When Clarence (Tootsie) Bean first started playing the drums they weighed more than he did he could barely see over the top of them.

That was 70 years ago.

The 81-year-old is still performing, and has taught many of the Island’s drumming teachers.

His band, the Clarence (Tootsie) Bean Quartet, will be the star attraction at a concert next month organised by Atlantic Publishing House and MyThyme Productions.

As a youngster Mr Bean lived with his sister Erminie and her husband Maxwell Simmons; it was Mr Simmons who first spotted his talent. Mr Simmons worked in entertainment as a tap dancer, musician and club bouncer.

“He noticed that I was tapping all over the house,” said Mr Bean. “Even if I was shining shoes I would do it to a rhythm. He contacted Ernie Leader, one of the leading musicians in Bermuda at the time. He had a big band called the Ernie Leader Orchestra. I went to him for drumming lessons, and he went out and bought a set of drums for me.”

Mr Bean remembered sitting out on their porch on Tills Hill in Pembroke practising while his friends gathered around to watch. Despite his protestations, Mr Leader decided he was ready to join his band after a few years of lessons. Mr Bean was 13.

“They pushed me, because I was very nervous,” he said. “The first place I played at was at the Band Room over on the North Shore in Pembroke. They used to have bazaars there, and people would come into the Band Room to dance. My drums were bigger than I was. You could just see my head over the top of them. In those days they had big bass drums. I was scared as anything, but I made it through the night.”

From there he was sent to play at base dances. He would be picked up from the Central School playground by bus, and taken to the various military bases on the Island.

“I would be out there playing with the children,” said Mr Bean. “They’d say ‘Tootsie, your bus is comin’. They’d all be running, and throw my drums into the bus and lift me up and throw me in behind the drums. The bus also made stops to collect young ladies to take to the base to dance with soldiers and sailors there. They would all have a ball on the base. Then after the dance they would all be put back on the bus and taken back to town. I used to be a little broken hearted because I missed playing with my friends. When I came back after working it was dusk and everyone had gone home and it was quiet. I felt like I missed my childhood, a bit. I was going to school and playing nights. It was quite an experience.”

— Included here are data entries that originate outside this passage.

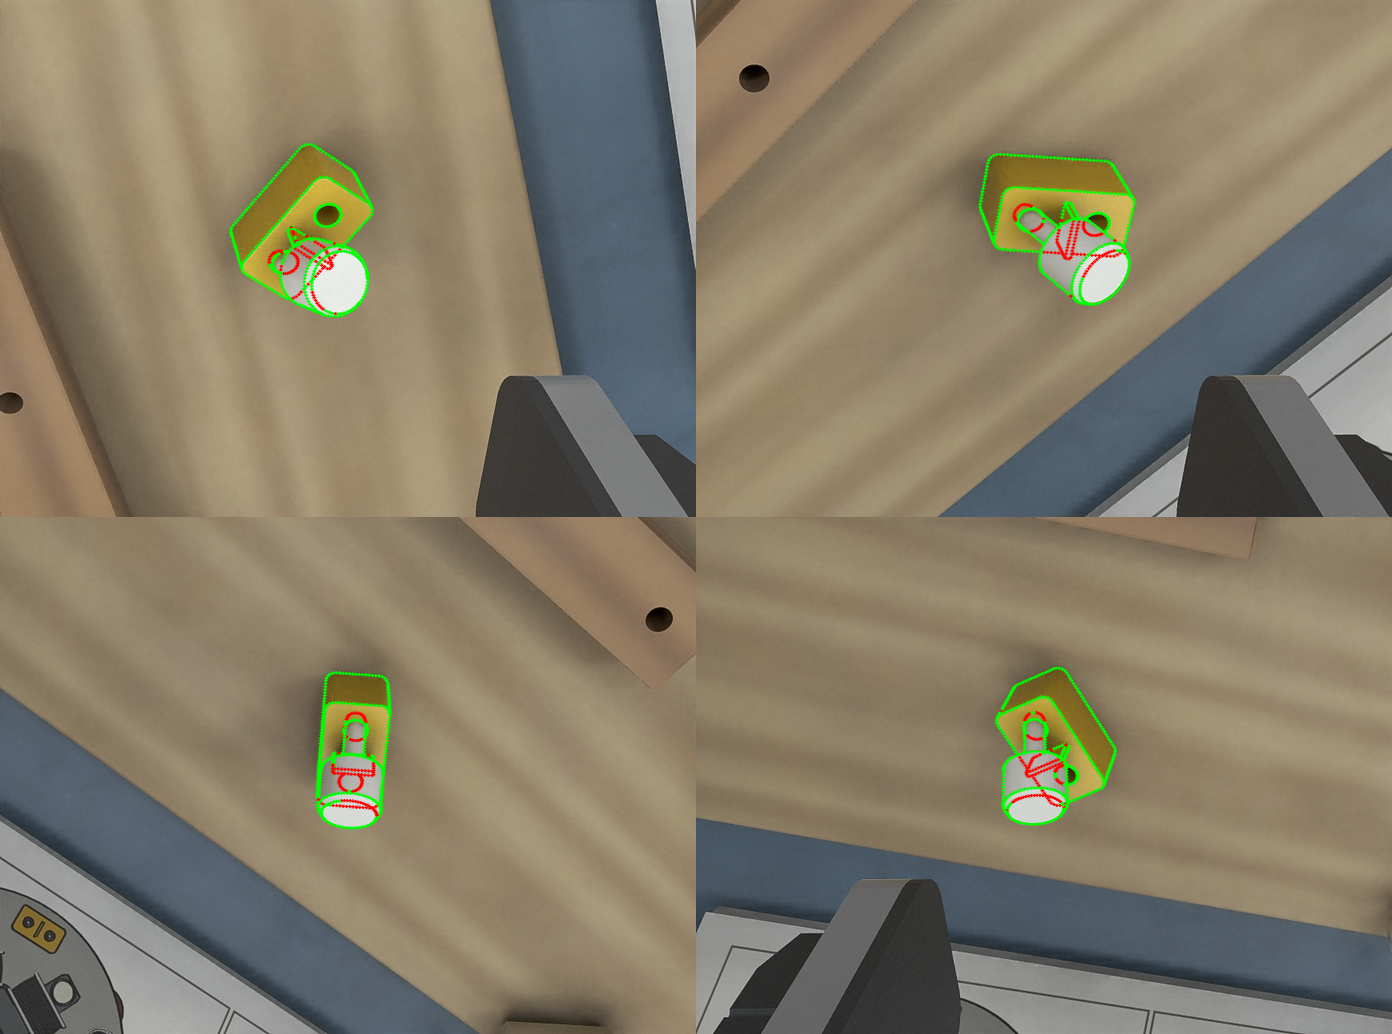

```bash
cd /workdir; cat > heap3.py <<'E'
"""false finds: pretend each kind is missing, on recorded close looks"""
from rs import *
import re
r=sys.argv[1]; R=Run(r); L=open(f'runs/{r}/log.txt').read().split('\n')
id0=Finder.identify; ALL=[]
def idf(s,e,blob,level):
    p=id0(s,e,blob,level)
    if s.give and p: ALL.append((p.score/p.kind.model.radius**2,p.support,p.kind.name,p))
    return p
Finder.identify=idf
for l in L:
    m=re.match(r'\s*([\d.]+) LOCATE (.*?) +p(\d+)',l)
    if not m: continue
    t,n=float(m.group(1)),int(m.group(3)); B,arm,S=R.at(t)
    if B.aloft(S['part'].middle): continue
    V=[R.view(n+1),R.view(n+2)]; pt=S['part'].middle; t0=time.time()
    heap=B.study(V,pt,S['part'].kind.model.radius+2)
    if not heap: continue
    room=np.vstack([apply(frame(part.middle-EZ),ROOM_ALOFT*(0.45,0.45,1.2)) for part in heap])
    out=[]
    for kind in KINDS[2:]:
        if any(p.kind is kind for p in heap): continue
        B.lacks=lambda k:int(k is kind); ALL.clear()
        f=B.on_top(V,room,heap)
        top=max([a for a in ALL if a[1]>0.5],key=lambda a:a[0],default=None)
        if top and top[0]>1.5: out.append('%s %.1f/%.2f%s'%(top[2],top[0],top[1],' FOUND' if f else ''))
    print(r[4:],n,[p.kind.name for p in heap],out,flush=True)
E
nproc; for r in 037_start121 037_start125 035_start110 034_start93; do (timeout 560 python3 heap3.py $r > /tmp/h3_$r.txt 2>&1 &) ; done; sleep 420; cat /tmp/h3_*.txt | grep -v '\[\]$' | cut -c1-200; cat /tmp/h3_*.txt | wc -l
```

Although he did well, unfortunately he had to leave school early because his brother-in-law, Mr Simmons, died young. His sister was left with two small children to raise. Mr Bean sold sweet pea flowers on Front Street to help her. Later, when he grew up he continued with his music, but also worked at the Bermuda Bakery and drove a truck, among other things, to make a living. He met his wife Stella at the bakery. They have been married for 59 years.

During his career Mr Bean performed in all the hotels on the Island and also toured internationally, visiting Germany, Japan and North Korea with American singers Ruth Brown, Irene Reid and Dakota Stanton. He performed at New York’s Carnegie Hall with Ruth Brown.

“Music really gave me the opportunity to see the world,” Mr Bean said.

He has also taught many local drummers Eddie Ming, Kevin Maybury, and Nick Swan, among others. In 2007, he performed with the Jon Hammond Band in New York City. These days he performs Sunday mornings at his church, and also performs at Swizzle Inn in the summer.

The Keeper of the Flame concert will be held at the Pembroke Community Club on May 5 at 8pm with special guest, guitarist Dayton Wharton. Other members of Mr Bean’s band include Dennis Fox on piano, Max Maybury on saxophone and upright bass player, Clarence Burrows. There will also be six saxophonists performing and the evening will culminate in a musical “sax attack”, followed by dessert.

“These gentlemen are legendary musicians and if we don’t honour them now, then when will we?” asked Diane Hartley of My Thyme Productions. “Bermudians who cry out for entertainment should avail themselves of this wonderful opportunity. It will be a wonderful night of socialising, dancing and some rich music.”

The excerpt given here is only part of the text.